“C’est un succès. Indiscutablement”, lâche le Dr Claude Leicher, au sujet de la version 2021 des centres de vaccination, ceux qui ont été édifiés pour lutter contre l’épidémie de Covid-19. Rien à voir avec la version 2009 de ces structures, alors bâties pour venir à bout de l’épidémie de grippe H1N1. “C’est le jour et la nuit”, commente le généraliste drômois retraité, qui, à l’époque, venait d’être fraîchement élu à la tête de MG France. L’erreur commise en 2009 ? Ne pas avoir impliqué, dès le départ, les professionnels de santé de la ville, raconte-t-il. En 2021, si les autorités centrales ont, dans un premier temps, regardé les initiatives de terrain avec circonspection, elles se sont cette fois montrées plus pragmatiques et ont laissé faire… “Il y a eu les grands vaccinodromes gérés par l’Etat, mais la plupart des centres ont été créés par des libéraux”, souligne le Dr Sylvaine Le Liboux, secrétaire générale des Généralistes-CSMF et responsable du centre de vaccination de Valençay (Indre). Dans son département, “12 des 14 centres de vaccination ouverts ont été organisés par des médecins et infirmières libérales. Ça a été un succès car notre département est, en Centre-Val-de-Loire, celui qui a le plus vacciné”, note la généraliste.
Sur l’ensemble du territoire, c’est une armée de petites fourmis qui s’est ainsi mobilisée pour tenter de remporter “la guerre” contre le virus. Misant souvent sur la carte de la proximité : “Les personnes étaient vaccinées par des professionnels qu’ils connaissaient, en qui ils avaient confiance, retrace le Dr Le Liboux. On a appelé toutes les personnes âgées, on a fait des listes…” Cette implication de tous les instants se traduit dans les chiffres. Que ce soit à Valençay, 13.000 injections depuis janvier, pour une commune rurale de 2.100 habitants. Ou ailleurs, comme à Arès (Gironde).
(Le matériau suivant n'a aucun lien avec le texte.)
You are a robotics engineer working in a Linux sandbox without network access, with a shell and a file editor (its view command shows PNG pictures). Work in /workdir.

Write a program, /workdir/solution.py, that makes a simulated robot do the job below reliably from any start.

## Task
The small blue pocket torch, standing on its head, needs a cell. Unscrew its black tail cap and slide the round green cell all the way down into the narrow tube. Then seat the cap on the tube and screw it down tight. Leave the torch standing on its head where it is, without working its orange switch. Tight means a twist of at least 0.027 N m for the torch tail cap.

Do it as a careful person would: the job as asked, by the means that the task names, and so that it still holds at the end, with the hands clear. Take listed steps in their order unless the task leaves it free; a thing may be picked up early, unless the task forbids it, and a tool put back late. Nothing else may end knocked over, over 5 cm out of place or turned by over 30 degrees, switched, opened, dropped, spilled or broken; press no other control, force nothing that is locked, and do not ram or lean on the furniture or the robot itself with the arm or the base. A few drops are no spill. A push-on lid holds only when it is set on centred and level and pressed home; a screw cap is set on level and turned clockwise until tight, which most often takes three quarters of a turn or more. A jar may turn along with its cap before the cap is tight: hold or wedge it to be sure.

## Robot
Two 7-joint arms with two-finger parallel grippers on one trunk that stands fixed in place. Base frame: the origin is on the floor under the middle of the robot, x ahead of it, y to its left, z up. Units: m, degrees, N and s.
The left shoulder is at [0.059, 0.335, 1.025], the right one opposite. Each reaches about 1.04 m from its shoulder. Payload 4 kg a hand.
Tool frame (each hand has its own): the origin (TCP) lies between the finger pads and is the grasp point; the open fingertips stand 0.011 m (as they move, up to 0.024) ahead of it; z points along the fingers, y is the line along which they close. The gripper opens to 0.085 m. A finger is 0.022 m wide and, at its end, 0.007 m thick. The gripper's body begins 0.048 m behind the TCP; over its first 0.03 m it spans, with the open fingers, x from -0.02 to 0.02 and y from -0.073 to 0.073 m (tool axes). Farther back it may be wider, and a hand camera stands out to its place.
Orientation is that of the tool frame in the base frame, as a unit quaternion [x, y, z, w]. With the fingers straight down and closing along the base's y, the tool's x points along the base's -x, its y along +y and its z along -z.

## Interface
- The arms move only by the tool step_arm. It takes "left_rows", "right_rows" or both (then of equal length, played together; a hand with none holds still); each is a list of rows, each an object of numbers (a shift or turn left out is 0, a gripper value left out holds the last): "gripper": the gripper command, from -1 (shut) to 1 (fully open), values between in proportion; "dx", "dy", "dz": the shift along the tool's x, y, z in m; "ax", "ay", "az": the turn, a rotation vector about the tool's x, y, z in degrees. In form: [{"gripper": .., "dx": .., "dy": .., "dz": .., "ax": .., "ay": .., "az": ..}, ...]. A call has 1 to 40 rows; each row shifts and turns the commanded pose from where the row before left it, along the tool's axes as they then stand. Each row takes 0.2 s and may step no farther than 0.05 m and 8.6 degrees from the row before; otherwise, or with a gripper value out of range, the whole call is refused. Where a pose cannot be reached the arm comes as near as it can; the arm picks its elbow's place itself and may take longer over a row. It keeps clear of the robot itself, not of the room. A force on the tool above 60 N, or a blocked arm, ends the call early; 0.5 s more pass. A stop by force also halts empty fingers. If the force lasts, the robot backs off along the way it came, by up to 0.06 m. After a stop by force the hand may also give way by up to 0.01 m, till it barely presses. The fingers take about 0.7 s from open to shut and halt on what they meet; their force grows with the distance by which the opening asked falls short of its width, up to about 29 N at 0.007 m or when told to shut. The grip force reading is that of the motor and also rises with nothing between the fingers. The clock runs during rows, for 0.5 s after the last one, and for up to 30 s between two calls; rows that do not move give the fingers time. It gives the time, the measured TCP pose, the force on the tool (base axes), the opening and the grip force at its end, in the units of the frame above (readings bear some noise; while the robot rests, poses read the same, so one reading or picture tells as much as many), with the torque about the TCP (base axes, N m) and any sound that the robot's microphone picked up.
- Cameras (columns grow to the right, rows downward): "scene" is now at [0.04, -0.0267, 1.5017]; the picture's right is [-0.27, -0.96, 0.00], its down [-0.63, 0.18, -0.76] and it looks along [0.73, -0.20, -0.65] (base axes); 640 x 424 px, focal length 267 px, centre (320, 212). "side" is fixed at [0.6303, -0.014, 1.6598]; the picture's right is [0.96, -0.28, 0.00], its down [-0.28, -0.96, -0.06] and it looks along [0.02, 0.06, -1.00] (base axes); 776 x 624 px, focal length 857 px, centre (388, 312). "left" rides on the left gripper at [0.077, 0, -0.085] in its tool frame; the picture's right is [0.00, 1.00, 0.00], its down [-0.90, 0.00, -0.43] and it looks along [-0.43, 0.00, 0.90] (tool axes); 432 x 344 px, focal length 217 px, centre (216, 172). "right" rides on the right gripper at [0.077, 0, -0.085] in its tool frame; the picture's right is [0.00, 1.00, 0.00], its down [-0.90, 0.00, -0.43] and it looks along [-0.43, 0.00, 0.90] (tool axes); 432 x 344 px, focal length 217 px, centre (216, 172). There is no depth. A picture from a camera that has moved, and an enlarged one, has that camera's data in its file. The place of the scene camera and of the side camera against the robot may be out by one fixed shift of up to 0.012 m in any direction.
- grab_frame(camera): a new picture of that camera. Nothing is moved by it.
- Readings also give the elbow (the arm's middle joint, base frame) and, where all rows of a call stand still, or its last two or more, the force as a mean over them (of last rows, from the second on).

Dans ce centre tenu par un groupe de médecins ayant tous fait "le choix délibéré depuis le début d’être bénévoles”, ce sont 62 000 vaccins qui ont été délivrés depuis l’ouverture de la structure le 4 mars dernier, expose son directeur, le Dr Hervé Pillon. “C’est un véritable service civique que nous avons rendu à la population locale, et un peu plus que locale d’ailleurs, car nous avons drainé des gens d’un peu partout, notamment cet été, constate-t-il. Je pense que ça a été un succès, car l’indice de satisfaction du centre a été total.”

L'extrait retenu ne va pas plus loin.